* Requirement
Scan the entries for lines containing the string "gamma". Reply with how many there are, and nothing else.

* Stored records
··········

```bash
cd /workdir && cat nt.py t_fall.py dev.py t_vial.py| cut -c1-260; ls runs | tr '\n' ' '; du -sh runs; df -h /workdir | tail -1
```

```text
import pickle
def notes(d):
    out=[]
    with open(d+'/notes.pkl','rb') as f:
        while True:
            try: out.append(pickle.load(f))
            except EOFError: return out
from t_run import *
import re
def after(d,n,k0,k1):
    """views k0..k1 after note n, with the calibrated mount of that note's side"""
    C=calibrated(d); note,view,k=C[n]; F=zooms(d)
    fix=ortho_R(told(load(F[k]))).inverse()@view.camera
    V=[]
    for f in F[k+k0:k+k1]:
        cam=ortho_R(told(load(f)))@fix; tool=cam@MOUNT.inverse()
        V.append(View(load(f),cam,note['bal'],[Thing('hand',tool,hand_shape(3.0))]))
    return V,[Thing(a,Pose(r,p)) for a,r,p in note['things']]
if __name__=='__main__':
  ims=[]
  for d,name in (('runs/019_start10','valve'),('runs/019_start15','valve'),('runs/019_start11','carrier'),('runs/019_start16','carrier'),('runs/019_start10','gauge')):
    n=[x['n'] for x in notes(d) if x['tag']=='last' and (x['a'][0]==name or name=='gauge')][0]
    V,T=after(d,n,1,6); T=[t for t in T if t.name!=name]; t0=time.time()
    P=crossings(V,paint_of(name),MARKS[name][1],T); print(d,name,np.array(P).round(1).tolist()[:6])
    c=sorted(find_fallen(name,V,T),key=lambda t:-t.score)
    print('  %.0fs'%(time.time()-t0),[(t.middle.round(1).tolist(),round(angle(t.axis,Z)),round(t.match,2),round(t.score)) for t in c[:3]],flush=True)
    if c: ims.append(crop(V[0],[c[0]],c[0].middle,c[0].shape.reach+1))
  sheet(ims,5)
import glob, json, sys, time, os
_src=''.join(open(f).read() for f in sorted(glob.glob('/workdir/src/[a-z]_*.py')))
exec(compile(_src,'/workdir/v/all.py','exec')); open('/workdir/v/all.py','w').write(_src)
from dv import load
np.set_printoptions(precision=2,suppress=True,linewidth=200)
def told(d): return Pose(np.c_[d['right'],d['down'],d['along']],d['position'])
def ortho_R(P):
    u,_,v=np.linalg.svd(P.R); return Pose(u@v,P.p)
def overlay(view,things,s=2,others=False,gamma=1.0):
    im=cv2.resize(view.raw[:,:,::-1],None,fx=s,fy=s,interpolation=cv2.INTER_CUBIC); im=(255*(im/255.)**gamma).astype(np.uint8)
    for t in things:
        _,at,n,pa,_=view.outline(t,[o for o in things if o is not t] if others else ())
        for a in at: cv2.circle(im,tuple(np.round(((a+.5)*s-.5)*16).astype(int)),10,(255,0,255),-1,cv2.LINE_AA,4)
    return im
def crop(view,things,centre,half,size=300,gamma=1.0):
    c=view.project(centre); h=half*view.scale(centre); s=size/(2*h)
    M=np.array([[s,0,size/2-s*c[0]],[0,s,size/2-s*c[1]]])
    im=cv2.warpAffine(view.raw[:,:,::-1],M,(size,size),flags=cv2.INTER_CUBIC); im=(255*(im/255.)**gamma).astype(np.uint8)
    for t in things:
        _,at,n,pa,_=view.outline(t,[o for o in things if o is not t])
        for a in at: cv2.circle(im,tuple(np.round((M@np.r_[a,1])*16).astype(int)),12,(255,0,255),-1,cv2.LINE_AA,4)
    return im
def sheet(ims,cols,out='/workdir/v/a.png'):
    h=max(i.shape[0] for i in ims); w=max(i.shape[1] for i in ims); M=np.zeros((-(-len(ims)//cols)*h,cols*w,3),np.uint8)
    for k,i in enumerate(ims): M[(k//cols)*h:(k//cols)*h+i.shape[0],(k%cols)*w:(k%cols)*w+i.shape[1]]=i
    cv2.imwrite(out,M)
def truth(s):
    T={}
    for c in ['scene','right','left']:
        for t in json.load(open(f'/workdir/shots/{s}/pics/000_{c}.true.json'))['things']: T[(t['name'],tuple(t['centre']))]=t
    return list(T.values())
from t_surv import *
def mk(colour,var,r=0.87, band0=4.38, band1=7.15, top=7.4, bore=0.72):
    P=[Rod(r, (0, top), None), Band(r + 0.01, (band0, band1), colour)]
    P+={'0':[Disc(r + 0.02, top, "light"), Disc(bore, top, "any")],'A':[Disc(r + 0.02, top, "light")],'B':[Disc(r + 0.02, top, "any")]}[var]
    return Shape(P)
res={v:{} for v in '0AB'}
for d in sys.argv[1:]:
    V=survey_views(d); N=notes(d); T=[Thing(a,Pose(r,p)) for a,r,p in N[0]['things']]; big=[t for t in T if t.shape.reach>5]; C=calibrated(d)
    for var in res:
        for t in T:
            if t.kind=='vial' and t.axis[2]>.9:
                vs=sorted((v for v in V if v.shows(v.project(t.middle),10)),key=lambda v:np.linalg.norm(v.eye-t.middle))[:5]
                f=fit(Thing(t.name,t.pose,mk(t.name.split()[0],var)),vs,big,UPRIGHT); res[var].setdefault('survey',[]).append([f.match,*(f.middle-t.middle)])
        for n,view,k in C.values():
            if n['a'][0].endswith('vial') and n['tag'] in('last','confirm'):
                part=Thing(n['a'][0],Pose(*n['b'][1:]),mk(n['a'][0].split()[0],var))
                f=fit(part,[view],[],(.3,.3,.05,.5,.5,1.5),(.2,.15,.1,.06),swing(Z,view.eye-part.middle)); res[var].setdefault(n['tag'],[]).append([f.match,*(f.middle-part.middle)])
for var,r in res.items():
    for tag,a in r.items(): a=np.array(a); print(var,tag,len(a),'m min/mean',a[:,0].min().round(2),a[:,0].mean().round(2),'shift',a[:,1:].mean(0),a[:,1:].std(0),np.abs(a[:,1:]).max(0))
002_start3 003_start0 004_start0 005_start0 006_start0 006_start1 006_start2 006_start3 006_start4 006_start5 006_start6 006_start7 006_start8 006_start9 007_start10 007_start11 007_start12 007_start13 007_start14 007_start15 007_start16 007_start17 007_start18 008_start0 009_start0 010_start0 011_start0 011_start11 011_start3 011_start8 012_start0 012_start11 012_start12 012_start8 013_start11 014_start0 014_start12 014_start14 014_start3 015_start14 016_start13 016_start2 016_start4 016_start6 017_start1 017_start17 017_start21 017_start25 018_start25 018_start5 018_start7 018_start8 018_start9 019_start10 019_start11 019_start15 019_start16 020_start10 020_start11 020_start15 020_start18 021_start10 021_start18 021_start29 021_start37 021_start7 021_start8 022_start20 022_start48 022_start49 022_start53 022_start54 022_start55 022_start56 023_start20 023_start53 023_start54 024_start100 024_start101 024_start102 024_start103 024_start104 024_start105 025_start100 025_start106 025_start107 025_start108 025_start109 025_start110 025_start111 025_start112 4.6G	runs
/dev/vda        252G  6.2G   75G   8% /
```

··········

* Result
4